Колебания - [93]

Шрифт
Интервал

— И не надоело им?.. То есть, говорить об этом. Если это то, о чём я думаю… Хип-хоп, поэзия — об этом рассказывали даже по новостям… Это уже просто смешно. Но, с другой стороны, — хотя бы что-то происходит ещё на нашем факультете…

— Понимаете, Яна, филологический факультет — вроде жирафа…

Яна не сдержала улыбку.

— Это правда, и я знаю, что многие не придут даже на эту лекцию, потому что — до сих пор — одна лишь мысль о том, что популярно сейчас, вызывает у них смех.

— Хорошо всё, что талантливо, — с готовностью подхватил Холмиков. — Я всегда знал, что вы понимаете это. Думаю, — продолжил он, взглянув ей в глаза, — из вас и вправду мог бы выйти писатель… Но только вот опиши вы даже этих самых людей — ничего бы не поменялось, — он помолчал, а затем, так же глядя Яне в глаза, произнёс более тихо, но совершенно отчётливо: — Вы ни на кого не смогли бы повлиять, что бы ни написали.

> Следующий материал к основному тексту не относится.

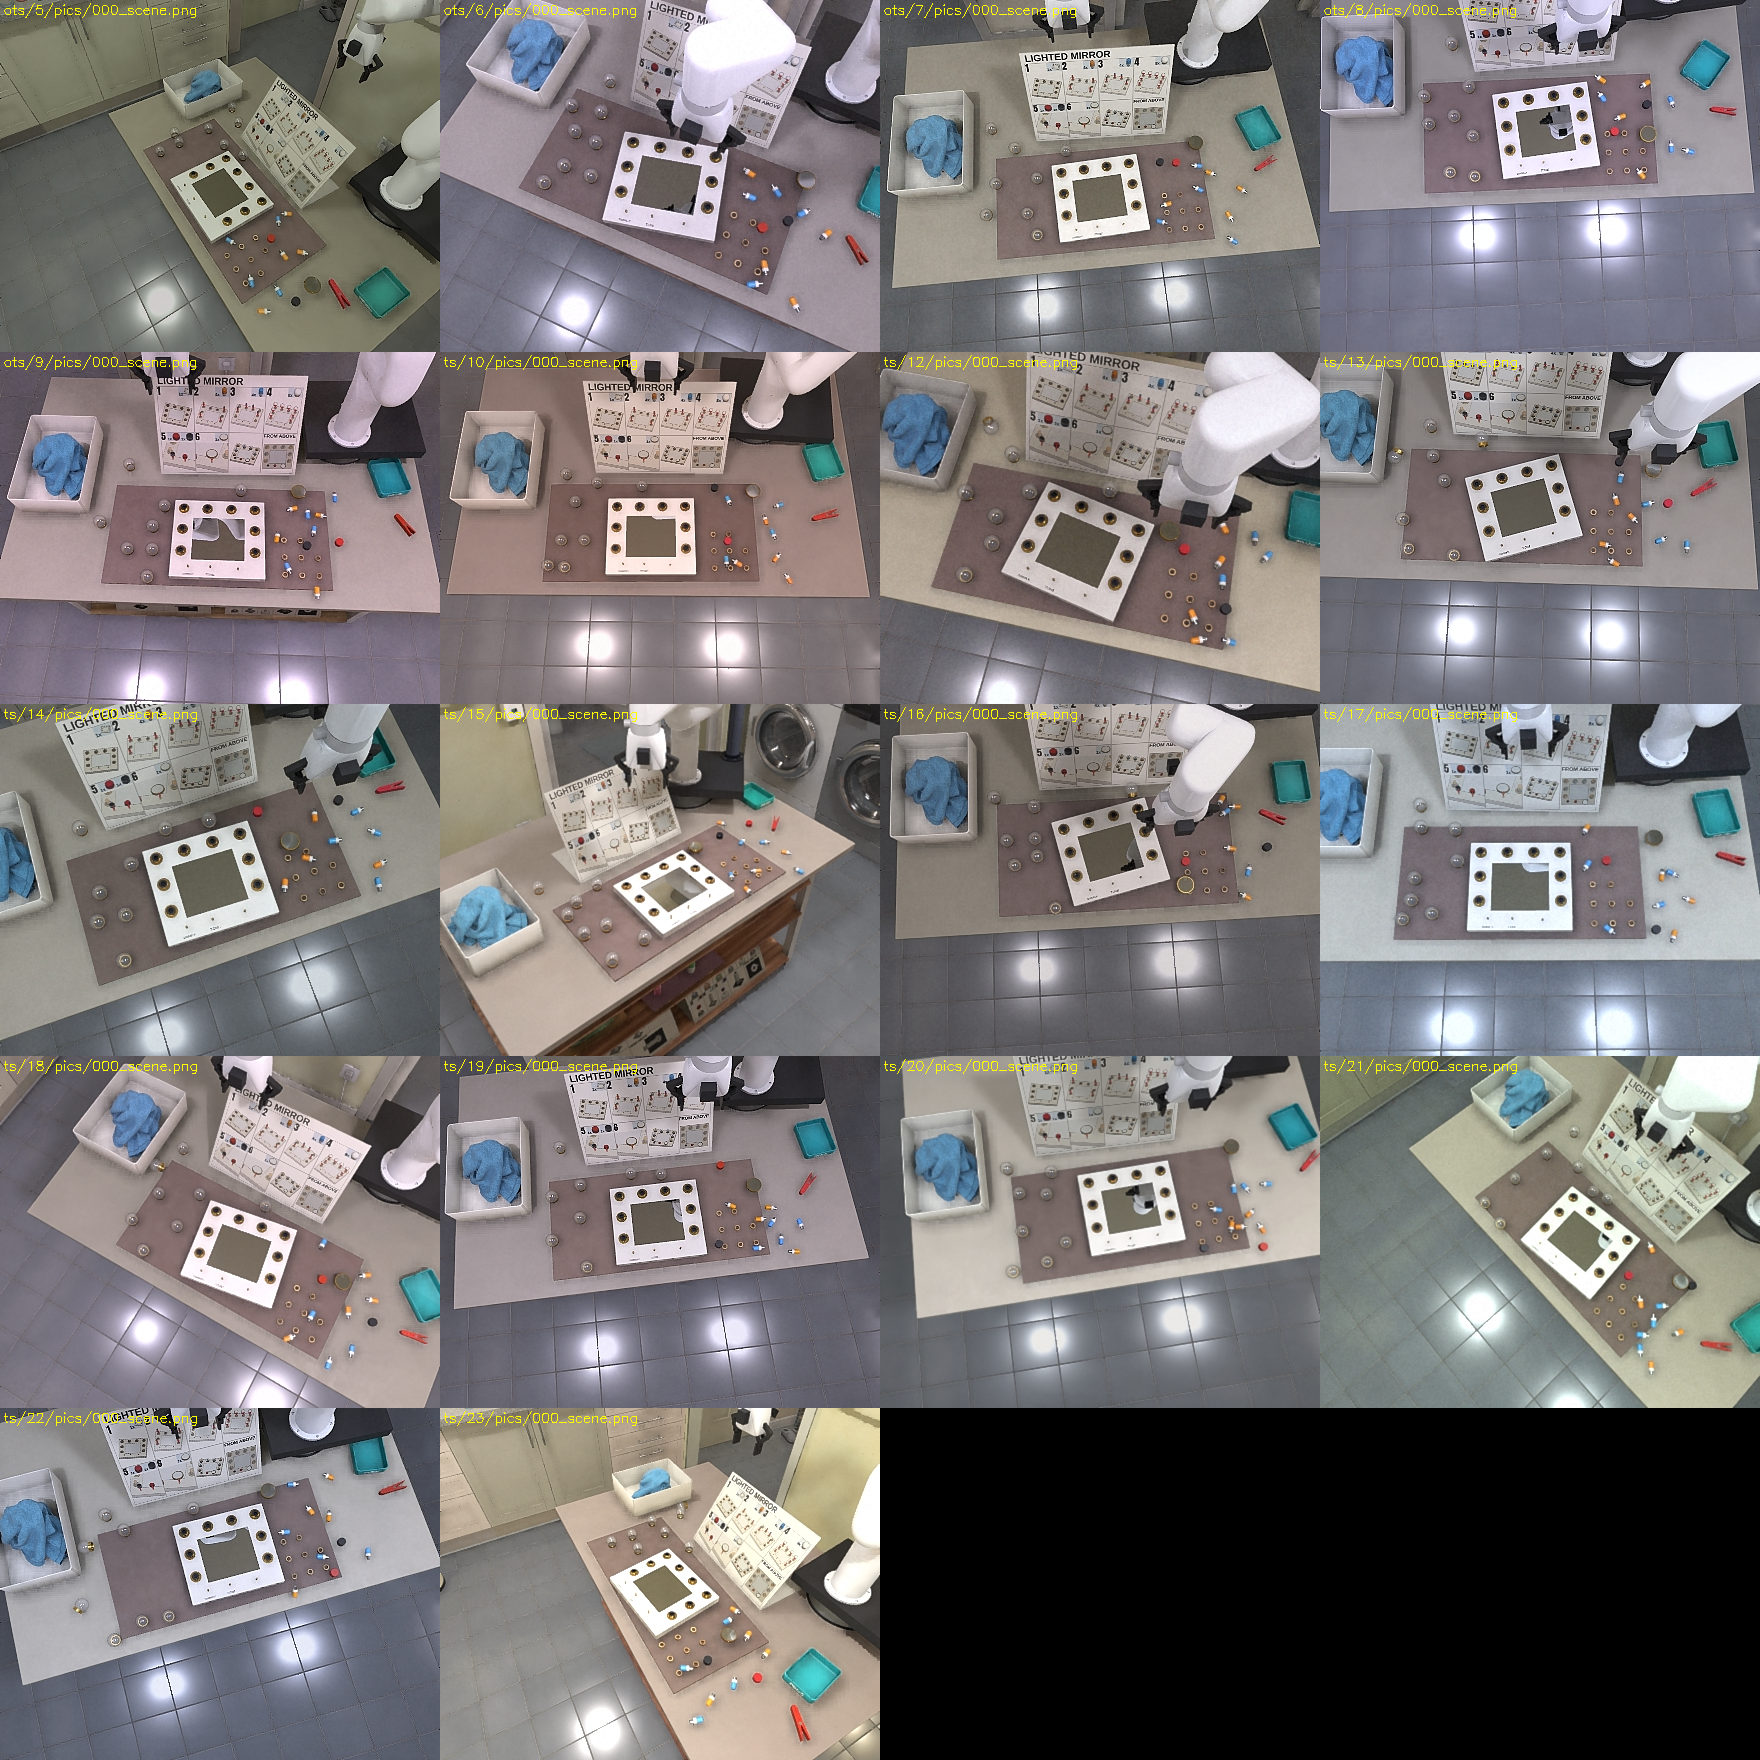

Яна непроизвольно сжала рукой угол стола, около которого стояла, что не ускользнуло от Холмикова, который смотрел на неё, улыбаясь как бы сочувственно и понимающе. Она перехватила его взгляд и ответила, стараясь, чтобы её голос звучал по-прежнему спокойно:

— Тот, кто пишет, не имеет цели повлиять на что-либо, он пишет, потому что мучается, не может не высказать, не изобразить то, что видел и чувствовал… И если впоследствии написанное влияет на людей, то лишь благодаря этой искренности и откровенности… И потому, что читатели узнают себя и видят неприглядную правду. Люди, даже далекие от теории литературы, понимают это…

— Возьмите вашу папку, Яна, — быстро сказал вдруг Холмиков, — и не оставляйте то, что пишете, — особенно, если это дипломная работа, — в неподходящих для того местах…

Он бросил папку на стол и так же быстро вышел из аудитории, оставив Яну, не успевшую что-либо ответить, одну.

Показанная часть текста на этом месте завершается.